An open dishwasher door will also make a great climbing platform; for a really ingenious toddler, the washer racks can serve as an excellent ladder to your kitchen counter. At best maybe she will just break the door altogether by jumping up and down on it, kind of springy and fun. Two toddlers involved and you can prepare yourself to hear about a few smashed fingers to add to the fun.
The same latch that works on the stove will work here as well with a little modification. Just be careful you do not forget it is there and rip off the hinges. Childproof it can be; adult proof??
Trash compactors take a little more to keep closed and will usually require a custom fabrication, depending on your unit, to be effective and useful. Because trash compactors can be difficult for a toddler to use, we recommend that you wait until this does become a problem for you.
Appliance latches, like other devices, only work if you close them. These latches are very easily broken if left in the open position.
Refrigerators can be more of a mess with toddlers than a safety hazard; still, broken glass containers do take their toll and thrown eggs do add color to your walls. Refrigerator door straps might prove to be very useful in deterring this problem. Velcro is usually the best defense here. Mount it up high and out of reach or it will not be effective.
There are numerous brands of self-closing latches for refrigerators. Those that we have tested break after a few weeks use; besides reintroducing an old threat of trapping a child inside should he manage to negotiate the latch. We do not recommend this type of automatic latch on a refrigerator door.

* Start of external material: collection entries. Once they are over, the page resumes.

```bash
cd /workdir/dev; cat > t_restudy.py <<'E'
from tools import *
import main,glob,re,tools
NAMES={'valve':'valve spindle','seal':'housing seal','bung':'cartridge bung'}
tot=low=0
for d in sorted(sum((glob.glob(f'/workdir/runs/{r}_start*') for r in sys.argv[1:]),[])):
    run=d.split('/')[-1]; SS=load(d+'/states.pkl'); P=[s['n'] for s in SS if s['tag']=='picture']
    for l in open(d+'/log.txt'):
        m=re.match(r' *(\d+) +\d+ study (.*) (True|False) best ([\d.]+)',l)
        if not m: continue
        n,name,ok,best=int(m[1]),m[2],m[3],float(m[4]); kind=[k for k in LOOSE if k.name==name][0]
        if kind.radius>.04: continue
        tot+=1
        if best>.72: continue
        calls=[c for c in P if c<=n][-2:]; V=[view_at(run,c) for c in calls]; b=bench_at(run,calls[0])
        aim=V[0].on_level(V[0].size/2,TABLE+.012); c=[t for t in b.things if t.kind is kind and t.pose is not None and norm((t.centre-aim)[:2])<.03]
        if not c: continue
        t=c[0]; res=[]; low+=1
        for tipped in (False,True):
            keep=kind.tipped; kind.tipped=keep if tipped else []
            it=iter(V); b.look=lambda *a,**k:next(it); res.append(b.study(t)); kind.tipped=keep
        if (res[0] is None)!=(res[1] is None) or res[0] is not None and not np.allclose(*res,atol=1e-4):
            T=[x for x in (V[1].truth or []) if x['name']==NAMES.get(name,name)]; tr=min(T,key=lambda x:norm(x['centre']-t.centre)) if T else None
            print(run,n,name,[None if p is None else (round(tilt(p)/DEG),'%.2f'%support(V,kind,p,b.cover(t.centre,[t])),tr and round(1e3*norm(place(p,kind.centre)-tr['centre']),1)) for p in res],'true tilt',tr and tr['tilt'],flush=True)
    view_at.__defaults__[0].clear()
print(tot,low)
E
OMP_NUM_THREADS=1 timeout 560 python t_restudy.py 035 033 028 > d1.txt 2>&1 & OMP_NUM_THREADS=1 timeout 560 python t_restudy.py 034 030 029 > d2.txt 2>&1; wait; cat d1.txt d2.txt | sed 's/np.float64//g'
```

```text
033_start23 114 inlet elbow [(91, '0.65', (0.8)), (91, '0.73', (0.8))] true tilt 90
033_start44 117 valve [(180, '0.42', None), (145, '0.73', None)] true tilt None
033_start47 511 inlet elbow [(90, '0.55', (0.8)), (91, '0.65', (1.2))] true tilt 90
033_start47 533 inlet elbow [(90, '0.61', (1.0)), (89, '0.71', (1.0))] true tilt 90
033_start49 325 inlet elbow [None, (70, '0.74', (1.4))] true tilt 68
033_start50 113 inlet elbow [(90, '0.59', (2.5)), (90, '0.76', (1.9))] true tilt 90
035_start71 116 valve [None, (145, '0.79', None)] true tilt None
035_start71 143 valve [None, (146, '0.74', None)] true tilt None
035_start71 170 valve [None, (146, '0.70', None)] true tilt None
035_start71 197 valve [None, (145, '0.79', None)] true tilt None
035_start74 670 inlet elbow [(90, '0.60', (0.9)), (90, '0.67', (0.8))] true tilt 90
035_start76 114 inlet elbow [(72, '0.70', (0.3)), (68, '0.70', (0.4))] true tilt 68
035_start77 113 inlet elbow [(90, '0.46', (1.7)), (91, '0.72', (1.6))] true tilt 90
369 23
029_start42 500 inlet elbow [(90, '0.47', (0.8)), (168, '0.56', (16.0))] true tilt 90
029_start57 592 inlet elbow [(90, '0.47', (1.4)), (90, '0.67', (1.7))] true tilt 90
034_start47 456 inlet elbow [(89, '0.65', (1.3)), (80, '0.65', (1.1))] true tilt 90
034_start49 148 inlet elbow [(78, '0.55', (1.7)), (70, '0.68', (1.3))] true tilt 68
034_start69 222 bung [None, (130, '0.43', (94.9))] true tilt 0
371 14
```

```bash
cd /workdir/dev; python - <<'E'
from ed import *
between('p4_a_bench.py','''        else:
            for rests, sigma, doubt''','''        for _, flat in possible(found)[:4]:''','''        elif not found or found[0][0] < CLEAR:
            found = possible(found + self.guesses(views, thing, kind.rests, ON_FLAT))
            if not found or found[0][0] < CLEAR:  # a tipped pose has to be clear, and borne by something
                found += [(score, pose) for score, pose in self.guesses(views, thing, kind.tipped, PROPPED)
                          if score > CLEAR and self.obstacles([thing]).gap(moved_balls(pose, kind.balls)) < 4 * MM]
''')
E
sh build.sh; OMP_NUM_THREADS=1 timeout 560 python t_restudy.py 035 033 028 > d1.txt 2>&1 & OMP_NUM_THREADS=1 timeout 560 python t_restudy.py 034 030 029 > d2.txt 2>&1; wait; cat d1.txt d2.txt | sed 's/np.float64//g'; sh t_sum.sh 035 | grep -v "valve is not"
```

Crushed ice and water dispensers on refrigerators: what a great convenience for us not to mention energy savings as well by not having to open the refrigerator door. Most newer models have been introduced with a higher mounting location and are out of a toddler’s reach. If fortune did not shine on you and an early model sits in your kitchen, good luck when your toddler takes an interest in this option and you still wish to keep it in use.
Tablecloths have a tendency to be pulled on by 9 month olds through to even two year olds and should as a rule, be removed for a while. Judge for yourself when the time is right to put these back into use. We suggest you start out with nothing on the table (do not use a center piece you may wish to keep) when you do reintroduce tablecloths back into your home.
Plastic wraps used on grocery store vegetable and meat products are very dangerous; dispose of them promptly, out of reach.
Plastic wraps and foil boxes have extremely jagged, sharp cutting edges. Dispose of these boxes carefully and store them with this in mind. A toddler with a wrap box is not only a danger to himself but to others around him as well!
Broken glass accidents require immediate and thorough attention; a wet paper towel (do not use a cloth towel if you wish to keep it) will ensure that you get all the small pieces up; dispose of it promptly like any other hazardous substance.
Garbage is a very interesting subject for a young mind. If the trash container is not secure, what is put in your trash can be as dangerous to him as if you just threw it on the floor . A child just beginning to pull up and learning to toddle around will use this container to pull up on and over. Use common sense when disposing of sharp items, toxic substances, their containers, etc.
Wall telephone cords can be secured up with a cup hook or simply looped over the top of the telephone. Besides being a strangulation hazard of which we are all aware; a wall telephone can easily go clunk on a head if the cord is being wildly oscillated by a gleeful toddler.